Foi isto que escolheste mas nós nunca sabemos realmente escolher até provar duas vezes tudo. Trabalhas até estat esgotada mas antes de ir trabalhar já estavas esgotada. Puxas do carinho que tens e da qualidade que és e fazes o trabalho. Mentalmente queres que o relógio marche em fúria para o fim do dia. E quando chega o fim do dia ainda assim não tens o que queres.

Curiosa a rotina, fazes força para que chegue o fim do dia e no fim do dia ainda te falta alguma coisa, não é?

Depois pensas que a vida não é só isto mas não tens forças para mais. Até tens dinheiro mas só compras coisas rídiculas que não te fazem falta. Até tens amigos mas eles já não te servem. Até tens uma boa família mas não são eles que te elevam nestes dias.

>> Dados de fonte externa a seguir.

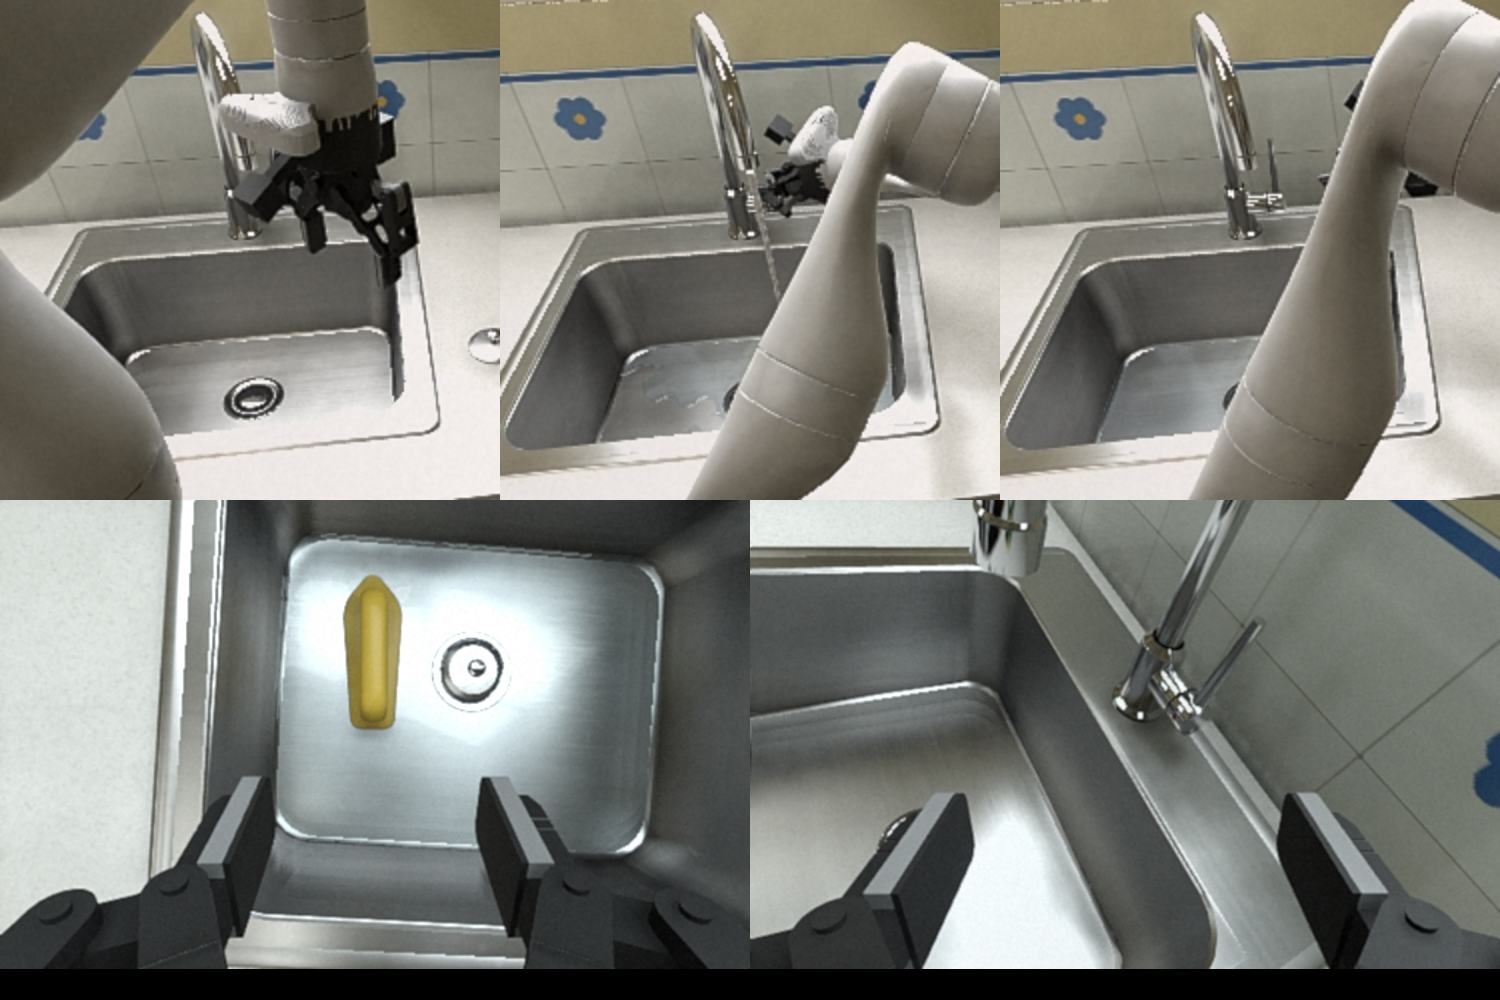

Até tens a vida toda pela frente mas tás cansada, não tás? Tens saudade. Dos tempos de criança onde a inocência era tão doce, do secundário onde bebeste pela primeira vez onde o teu corpo te mostrou o céu e da universidade, cabou há pouco tempo mas afinal já foi noutra vida.

Agora és adulta e não sabes realmente o que fazer com isso.

Talvez apaixonar-te. Não será esta uma boa solução? Talvez sim. Se ao menos pudesses voltar acreditar que vale pena juntar o corpo suado e o coração empolgado á mão de um cavaleiro andante. Acredita. A vida é sempre mais do que isto. A vida é viver.


PS: este texto é apenas para uma pessoa, mas aposto que mais se sentem assim.